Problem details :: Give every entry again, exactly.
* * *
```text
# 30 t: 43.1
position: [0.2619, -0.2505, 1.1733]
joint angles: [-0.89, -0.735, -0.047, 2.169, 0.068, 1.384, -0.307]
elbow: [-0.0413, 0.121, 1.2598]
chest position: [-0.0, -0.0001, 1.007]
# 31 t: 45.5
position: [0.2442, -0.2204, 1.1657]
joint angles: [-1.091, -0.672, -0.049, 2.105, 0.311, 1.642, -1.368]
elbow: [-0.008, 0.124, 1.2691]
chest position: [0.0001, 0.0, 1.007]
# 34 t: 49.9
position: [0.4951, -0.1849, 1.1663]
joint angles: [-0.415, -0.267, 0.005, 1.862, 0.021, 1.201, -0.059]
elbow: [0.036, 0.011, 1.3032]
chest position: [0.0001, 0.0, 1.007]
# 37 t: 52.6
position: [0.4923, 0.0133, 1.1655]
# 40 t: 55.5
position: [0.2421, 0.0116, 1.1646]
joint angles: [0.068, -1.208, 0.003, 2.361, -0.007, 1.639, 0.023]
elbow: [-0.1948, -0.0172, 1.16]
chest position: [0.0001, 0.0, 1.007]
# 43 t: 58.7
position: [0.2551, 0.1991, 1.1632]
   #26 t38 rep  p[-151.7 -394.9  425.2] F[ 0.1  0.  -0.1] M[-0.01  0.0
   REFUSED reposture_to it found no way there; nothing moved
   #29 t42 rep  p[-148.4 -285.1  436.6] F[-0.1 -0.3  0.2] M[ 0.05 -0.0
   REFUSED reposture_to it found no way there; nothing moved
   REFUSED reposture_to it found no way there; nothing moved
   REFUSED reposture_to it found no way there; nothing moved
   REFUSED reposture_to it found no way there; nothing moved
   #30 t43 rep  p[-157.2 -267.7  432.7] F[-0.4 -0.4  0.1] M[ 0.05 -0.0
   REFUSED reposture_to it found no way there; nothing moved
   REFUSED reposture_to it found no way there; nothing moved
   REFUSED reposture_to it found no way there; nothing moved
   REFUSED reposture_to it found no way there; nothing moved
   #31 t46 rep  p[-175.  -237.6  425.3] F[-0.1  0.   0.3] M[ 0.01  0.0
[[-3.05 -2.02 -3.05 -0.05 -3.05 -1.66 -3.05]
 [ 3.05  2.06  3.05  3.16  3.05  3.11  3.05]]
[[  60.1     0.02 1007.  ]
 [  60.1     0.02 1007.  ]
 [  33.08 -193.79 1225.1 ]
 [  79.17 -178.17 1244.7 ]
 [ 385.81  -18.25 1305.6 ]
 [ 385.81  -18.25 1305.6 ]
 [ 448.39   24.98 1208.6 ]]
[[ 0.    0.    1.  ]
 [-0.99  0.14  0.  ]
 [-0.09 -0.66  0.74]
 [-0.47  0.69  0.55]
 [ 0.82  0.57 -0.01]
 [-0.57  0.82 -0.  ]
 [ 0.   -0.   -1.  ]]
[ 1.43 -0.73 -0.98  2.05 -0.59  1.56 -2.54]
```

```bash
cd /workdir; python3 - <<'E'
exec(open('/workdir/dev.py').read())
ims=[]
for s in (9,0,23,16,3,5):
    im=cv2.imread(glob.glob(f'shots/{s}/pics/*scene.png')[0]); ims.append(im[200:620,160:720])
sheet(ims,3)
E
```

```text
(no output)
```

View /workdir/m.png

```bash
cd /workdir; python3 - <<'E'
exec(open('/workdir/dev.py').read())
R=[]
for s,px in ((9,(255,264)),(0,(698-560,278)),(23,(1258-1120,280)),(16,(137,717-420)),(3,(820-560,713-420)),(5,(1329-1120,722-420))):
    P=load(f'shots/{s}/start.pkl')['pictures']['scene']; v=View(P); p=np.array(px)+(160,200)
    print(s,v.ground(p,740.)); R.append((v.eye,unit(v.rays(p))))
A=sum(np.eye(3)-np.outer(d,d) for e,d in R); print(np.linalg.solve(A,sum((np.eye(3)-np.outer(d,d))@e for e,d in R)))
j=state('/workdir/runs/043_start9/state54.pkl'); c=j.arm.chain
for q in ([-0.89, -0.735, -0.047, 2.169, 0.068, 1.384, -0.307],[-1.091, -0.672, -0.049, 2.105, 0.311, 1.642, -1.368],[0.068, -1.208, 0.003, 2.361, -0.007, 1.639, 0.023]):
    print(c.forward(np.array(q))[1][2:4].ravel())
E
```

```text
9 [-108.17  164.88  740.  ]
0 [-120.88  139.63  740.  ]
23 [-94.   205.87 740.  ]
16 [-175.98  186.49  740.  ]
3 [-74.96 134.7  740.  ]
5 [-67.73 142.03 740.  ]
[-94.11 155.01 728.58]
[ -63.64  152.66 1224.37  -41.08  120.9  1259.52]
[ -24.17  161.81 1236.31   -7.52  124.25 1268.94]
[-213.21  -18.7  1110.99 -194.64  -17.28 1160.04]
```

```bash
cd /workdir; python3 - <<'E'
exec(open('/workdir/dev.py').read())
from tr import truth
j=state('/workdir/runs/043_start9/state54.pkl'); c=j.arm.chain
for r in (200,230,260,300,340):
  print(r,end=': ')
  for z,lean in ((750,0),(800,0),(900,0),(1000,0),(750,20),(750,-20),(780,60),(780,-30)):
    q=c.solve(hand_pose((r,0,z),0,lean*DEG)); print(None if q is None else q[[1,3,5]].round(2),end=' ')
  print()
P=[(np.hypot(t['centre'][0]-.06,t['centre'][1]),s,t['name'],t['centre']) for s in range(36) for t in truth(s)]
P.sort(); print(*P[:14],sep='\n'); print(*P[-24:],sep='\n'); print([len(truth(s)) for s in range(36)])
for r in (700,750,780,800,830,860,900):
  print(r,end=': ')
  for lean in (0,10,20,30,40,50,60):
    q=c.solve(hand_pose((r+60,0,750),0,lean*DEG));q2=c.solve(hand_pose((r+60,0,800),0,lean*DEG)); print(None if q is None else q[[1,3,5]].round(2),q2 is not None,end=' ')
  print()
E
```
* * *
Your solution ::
```text
# 30 t: 43.1
position: [0.2619, -0.2505, 1.1733]
joint angles: [-0.89, -0.735, -0.047, 2.169, 0.068, 1.384, -0.307]
elbow: [-0.0413, 0.121, 1.2598]
chest position: [-0.0, -0.0001, 1.007]
# 31 t: 45.5
position: [0.2442, -0.2204, 1.1657]
joint angles: [-1.091, -0.672, -0.049, 2.105, 0.311, 1.642, -1.368]
elbow: [-0.008, 0.124, 1.2691]
chest position: [0.0001, 0.0, 1.007]
# 34 t: 49.9
position: [0.4951, -0.1849, 1.1663]
joint angles: [-0.415, -0.267, 0.005, 1.862, 0.021, 1.201, -0.059]
elbow: [0.036, 0.011, 1.3032]
chest position: [0.0001, 0.0, 1.007]
# 37 t: 52.6
position: [0.4923, 0.0133, 1.1655]
# 40 t: 55.5
position: [0.2421, 0.0116, 1.1646]
joint angles: [0.068, -1.208, 0.003, 2.361, -0.007, 1.639, 0.023]
elbow: [-0.1948, -0.0172, 1.16]
chest position: [0.0001, 0.0, 1.007]
# 43 t: 58.7
position: [0.2551, 0.1991, 1.1632]
   #26 t38 rep  p[-151.7 -394.9  425.2] F[ 0.1  0.  -0.1] M[-0.01  0.0
   REFUSED reposture_to it found no way there; nothing moved
   #29 t42 rep  p[-148.4 -285.1  436.6] F[-0.1 -0.3  0.2] M[ 0.05 -0.0
   REFUSED reposture_to it found no way there; nothing moved
   REFUSED reposture_to it found no way there; nothing moved
   REFUSED reposture_to it found no way there; nothing moved
   REFUSED reposture_to it found no way there; nothing moved
   #30 t43 rep  p[-157.2 -267.7  432.7] F[-0.4 -0.4  0.1] M[ 0.05 -0.0
   REFUSED reposture_to it found no way there; nothing moved
   REFUSED reposture_to it found no way there; nothing moved
   REFUSED reposture_to it found no way there; nothing moved
   REFUSED reposture_to it found no way there; nothing moved
   #31 t46 rep  p[-175.  -237.6  425.3] F[-0.1  0.   0.3] M[ 0.01  0.0
[[-3.05 -2.02 -3.05 -0.05 -3.05 -1.66 -3.05]
 [ 3.05  2.06  3.05  3.16  3.05  3.11  3.05]]
[[  60.1     0.02 1007.  ]
 [  60.1     0.02 1007.  ]
 [  33.08 -193.79 1225.1 ]
 [  79.17 -178.17 1244.7 ]
 [ 385.81  -18.25 1305.6 ]
 [ 385.81  -18.25 1305.6 ]
 [ 448.39   24.98 1208.6 ]]
[[ 0.    0.    1.  ]
 [-0.99  0.14  0.  ]
 [-0.09 -0.66  0.74]
 [-0.47  0.69  0.55]
 [ 0.82  0.57 -0.01]
 [-0.57  0.82 -0.  ]
 [ 0.   -0.   -1.  ]]
[ 1.43 -0.73 -0.98  2.05 -0.59  1.56 -2.54]
```

```bash
cd /workdir; python3 - <<'E'
exec(open('/workdir/dev.py').read())
ims=[]
for s in (9,0,23,16,3,5):
    im=cv2.imread(glob.glob(f'shots/{s}/pics/*scene.png')[0]); ims.append(im[200:620,160:720])
sheet(ims,3)
E
```

```text
(no output)
```

View /workdir/m.png

```bash
cd /workdir; python3 - <<'E'
exec(open('/workdir/dev.py').read())
R=[]
for s,px in ((9,(255,264)),(0,(698-560,278)),(23,(1258-1120,280)),(16,(137,717-420)),(3,(820-560,713-420)),(5,(1329-1120,722-420))):
    P=load(f'shots/{s}/start.pkl')['pictures']['scene']; v=View(P); p=np.array(px)+(160,200)
    print(s,v.ground(p,740.)); R.append((v.eye,unit(v.rays(p))))
A=sum(np.eye(3)-np.outer(d,d) for e,d in R); print(np.linalg.solve(A,sum((np.eye(3)-np.outer(d,d))@e for e,d in R)))
j=state('/workdir/runs/043_start9/state54.pkl'); c=j.arm.chain
for q in ([-0.89, -0.735, -0.047, 2.169, 0.068, 1.384, -0.307],[-1.091, -0.672, -0.049, 2.105, 0.311, 1.642, -1.368],[0.068, -1.208, 0.003, 2.361, -0.007, 1.639, 0.023]):
    print(c.forward(np.array(q))[1][2:4].ravel())
E
```

```text
9 [-108.17  164.88  740.  ]
0 [-120.88  139.63  740.  ]
23 [-94.   205.87 740.  ]
16 [-175.98  186.49  740.  ]
3 [-74.96 134.7  740.  ]
5 [-67.73 142.03 740.  ]
[-94.11 155.01 728.58]
[ -63.64  152.66 1224.37  -41.08  120.9  1259.52]
[ -24.17  161.81 1236.31   -7.52  124.25 1268.94]
[-213.21  -18.7  1110.99 -194.64  -17.28 1160.04]
```

```bash
cd /workdir; python3 - <<'E'
exec(open('/workdir/dev.py').read())
from tr import truth
j=state('/workdir/runs/043_start9/state54.pkl'); c=j.arm.chain
for r in (200,230,260,300,340):
  print(r,end=': ')
  for z,lean in ((750,0),(800,0),(900,0),(1000,0),(750,20),(750,-20),(780,60),(780,-30)):
    q=c.solve(hand_pose((r,0,z),0,lean*DEG)); print(None if q is None else q[[1,3,5]].round(2),end=' ')
  print()
P=[(np.hypot(t['centre'][0]-.06,t['centre'][1]),s,t['name'],t['centre']) for s in range(36) for t in truth(s)]
P.sort(); print(*P[:14],sep='\n'); print(*P[-24:],sep='\n'); print([len(truth(s)) for s in range(36)])
for r in (700,750,780,800,830,860,900):
  print(r,end=': ')
  for lean in (0,10,20,30,40,50,60):
    q=c.solve(hand_pose((r+60,0,750),0,lean*DEG));q2=c.solve(hand_pose((r+60,0,800),0,lean*DEG)); print(None if q is None else q[[1,3,5]].round(2),q2 is not None,end=' ')
  print()
E
```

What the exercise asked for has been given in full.